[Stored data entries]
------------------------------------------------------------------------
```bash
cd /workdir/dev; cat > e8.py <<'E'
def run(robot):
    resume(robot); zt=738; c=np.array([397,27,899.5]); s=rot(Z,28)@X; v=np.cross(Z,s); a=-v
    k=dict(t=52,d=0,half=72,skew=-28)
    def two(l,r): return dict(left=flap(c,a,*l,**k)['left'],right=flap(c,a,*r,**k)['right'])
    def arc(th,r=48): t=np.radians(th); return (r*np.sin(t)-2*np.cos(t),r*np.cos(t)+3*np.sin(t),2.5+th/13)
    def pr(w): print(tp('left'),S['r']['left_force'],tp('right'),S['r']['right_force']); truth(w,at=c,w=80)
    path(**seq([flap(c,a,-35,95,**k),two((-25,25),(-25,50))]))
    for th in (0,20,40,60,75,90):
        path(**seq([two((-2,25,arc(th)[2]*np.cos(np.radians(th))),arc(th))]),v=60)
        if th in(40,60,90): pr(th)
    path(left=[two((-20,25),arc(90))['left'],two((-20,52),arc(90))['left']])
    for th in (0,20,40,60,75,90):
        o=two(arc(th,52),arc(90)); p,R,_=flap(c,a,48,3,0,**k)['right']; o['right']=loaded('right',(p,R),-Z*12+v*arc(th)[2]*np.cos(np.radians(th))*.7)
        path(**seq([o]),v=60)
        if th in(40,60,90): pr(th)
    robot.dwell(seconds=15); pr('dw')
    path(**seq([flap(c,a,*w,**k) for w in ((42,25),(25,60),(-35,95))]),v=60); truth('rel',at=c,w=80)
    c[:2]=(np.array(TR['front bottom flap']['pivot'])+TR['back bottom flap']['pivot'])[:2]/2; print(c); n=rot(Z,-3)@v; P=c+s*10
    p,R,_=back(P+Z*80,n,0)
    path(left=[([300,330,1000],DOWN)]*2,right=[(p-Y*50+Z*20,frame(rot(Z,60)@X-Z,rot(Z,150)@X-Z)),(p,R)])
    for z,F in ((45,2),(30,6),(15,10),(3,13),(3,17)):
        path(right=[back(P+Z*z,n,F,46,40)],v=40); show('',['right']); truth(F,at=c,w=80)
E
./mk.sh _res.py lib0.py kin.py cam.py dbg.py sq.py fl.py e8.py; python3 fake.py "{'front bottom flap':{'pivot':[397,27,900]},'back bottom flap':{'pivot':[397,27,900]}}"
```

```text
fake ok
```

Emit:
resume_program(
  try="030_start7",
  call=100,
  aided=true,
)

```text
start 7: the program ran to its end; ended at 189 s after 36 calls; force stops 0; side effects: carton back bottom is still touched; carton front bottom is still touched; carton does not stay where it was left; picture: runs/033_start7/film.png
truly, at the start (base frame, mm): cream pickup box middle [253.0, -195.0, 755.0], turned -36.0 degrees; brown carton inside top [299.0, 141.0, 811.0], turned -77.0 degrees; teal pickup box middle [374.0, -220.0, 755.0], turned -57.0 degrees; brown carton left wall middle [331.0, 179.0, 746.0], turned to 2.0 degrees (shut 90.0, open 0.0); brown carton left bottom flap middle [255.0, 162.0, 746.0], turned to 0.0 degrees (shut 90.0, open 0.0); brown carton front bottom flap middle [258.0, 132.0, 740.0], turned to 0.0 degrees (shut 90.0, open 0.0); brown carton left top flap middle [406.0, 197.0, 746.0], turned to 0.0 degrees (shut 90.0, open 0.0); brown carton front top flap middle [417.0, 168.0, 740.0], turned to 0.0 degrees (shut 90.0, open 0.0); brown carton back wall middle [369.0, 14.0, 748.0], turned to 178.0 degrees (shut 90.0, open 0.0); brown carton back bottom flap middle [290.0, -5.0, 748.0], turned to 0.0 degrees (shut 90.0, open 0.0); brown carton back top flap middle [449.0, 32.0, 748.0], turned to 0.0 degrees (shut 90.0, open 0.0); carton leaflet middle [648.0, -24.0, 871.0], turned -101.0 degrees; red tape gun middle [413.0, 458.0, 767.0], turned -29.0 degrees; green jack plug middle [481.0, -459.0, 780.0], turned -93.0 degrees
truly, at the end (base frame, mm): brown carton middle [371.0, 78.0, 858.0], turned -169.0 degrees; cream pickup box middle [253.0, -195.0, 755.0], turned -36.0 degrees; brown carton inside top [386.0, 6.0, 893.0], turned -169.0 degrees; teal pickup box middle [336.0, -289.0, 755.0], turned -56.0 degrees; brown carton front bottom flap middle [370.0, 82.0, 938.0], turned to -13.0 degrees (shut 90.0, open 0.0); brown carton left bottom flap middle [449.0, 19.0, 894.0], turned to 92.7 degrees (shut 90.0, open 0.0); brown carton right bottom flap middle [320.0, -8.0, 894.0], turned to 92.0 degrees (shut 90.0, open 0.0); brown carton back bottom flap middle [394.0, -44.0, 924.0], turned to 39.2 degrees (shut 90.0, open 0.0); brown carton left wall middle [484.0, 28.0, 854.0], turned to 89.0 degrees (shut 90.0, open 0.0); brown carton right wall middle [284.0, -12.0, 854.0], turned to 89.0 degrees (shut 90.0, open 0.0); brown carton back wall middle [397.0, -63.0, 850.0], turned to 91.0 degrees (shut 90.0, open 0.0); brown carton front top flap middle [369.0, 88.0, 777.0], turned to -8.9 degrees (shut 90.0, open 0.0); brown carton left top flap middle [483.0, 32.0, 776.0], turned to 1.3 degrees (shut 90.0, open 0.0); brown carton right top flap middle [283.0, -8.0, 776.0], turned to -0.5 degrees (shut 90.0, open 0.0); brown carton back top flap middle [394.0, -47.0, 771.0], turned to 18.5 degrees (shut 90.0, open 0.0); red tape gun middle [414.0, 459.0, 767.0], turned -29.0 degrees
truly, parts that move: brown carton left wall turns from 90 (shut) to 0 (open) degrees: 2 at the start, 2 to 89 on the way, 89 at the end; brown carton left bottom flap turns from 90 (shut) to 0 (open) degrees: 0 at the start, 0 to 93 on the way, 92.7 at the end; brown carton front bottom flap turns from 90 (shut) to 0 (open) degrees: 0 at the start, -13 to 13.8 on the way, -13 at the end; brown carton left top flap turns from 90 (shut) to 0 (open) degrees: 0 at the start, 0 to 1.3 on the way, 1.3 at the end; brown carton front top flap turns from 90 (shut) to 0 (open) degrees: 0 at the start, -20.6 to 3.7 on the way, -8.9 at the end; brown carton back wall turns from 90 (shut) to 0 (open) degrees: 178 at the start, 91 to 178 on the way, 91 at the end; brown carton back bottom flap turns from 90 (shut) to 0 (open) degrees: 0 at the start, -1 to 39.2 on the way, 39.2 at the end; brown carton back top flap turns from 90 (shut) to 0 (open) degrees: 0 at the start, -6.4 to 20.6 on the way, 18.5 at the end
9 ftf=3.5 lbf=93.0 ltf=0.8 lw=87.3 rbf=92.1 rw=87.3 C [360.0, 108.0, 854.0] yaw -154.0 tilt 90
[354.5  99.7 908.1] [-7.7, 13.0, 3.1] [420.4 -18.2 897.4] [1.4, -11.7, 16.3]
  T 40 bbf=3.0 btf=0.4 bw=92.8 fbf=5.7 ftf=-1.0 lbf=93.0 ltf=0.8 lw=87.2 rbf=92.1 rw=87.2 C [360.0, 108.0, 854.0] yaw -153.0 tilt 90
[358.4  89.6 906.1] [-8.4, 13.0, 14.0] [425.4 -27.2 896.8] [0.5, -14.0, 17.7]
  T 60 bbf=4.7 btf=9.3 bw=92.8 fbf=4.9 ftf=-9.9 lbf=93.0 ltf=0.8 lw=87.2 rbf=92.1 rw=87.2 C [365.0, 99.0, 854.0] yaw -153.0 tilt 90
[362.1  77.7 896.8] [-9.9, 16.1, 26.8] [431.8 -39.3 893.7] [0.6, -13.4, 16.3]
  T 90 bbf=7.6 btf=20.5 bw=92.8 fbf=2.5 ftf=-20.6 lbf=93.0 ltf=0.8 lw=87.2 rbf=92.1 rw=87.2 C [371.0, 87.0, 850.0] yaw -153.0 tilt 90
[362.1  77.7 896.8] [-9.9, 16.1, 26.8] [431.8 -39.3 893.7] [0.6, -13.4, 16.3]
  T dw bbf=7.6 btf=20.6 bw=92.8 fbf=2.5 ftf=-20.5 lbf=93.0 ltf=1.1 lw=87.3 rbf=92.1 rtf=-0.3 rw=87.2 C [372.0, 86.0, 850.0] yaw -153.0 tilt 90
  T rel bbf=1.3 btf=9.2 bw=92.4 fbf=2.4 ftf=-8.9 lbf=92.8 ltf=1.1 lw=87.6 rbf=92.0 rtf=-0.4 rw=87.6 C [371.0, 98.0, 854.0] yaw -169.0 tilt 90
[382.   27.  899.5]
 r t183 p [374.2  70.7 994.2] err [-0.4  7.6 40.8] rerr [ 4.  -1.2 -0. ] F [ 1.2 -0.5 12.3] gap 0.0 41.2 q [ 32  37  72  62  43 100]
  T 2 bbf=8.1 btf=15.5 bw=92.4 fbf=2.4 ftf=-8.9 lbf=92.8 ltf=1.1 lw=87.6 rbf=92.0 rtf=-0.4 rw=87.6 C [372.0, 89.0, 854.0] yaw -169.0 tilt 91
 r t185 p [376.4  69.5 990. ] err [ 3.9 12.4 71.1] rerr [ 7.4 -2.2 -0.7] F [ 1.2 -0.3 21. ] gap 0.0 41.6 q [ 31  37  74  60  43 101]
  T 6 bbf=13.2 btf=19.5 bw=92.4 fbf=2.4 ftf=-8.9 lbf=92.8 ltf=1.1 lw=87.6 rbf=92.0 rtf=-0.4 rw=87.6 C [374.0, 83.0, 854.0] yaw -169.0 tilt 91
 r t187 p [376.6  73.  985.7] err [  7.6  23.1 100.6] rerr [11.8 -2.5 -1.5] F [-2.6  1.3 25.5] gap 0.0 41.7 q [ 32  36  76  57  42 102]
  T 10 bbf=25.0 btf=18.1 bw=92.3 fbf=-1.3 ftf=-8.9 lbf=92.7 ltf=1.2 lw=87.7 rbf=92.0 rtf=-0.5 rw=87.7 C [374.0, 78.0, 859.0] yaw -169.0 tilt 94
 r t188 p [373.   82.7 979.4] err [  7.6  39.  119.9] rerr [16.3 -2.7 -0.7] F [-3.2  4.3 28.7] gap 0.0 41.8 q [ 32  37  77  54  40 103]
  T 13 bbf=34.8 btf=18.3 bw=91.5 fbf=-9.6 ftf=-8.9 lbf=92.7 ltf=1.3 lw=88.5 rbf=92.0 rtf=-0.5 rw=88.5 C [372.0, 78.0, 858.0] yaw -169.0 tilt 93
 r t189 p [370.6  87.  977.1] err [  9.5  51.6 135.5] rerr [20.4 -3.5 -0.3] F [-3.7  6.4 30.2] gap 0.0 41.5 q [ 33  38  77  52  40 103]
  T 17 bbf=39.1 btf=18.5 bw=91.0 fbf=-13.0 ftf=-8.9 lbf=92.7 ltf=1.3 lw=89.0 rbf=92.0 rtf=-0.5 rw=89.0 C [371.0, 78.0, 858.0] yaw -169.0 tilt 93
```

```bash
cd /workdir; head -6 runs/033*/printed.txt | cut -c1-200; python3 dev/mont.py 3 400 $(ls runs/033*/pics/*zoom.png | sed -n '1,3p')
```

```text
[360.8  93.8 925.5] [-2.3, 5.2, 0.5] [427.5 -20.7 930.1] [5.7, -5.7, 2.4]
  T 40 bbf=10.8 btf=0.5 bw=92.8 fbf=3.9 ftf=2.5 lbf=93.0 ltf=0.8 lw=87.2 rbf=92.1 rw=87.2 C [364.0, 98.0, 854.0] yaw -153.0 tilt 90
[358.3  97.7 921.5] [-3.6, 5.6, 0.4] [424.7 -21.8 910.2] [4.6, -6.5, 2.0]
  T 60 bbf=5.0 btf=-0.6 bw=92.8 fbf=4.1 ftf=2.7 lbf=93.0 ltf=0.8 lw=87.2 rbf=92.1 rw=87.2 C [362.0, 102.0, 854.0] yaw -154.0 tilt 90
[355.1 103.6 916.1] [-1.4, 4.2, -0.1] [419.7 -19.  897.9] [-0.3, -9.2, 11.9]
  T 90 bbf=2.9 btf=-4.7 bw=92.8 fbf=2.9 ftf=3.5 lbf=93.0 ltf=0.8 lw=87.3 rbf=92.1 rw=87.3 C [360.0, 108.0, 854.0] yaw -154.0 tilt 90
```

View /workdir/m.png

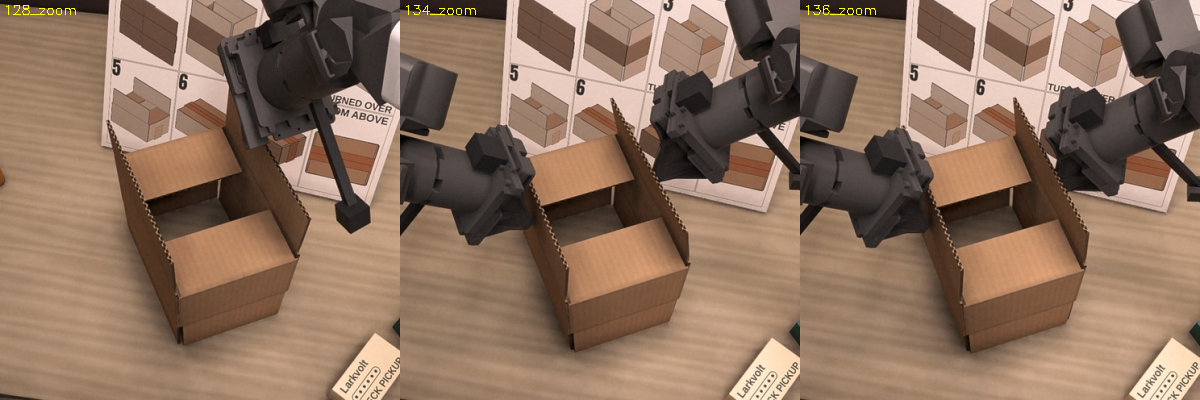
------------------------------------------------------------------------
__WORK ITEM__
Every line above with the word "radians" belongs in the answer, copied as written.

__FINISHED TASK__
    def arc(th,r=48): t=np.radians(th); return (r*np.sin(t)-2*np.cos(t),r*np.cos(t)+3*np.sin(t),2.5+th/13)
        path(**seq([two((-2,25,arc(th)[2]*np.cos(np.radians(th))),arc(th))]),v=60)
        o=two(arc(th,52),arc(90)); p,R,_=flap(c,a,48,3,0,**k)['right']; o['right']=loaded('right',(p,R),-Z*12+v*arc(th)[2]*np.cos(np.radians(th))*.7)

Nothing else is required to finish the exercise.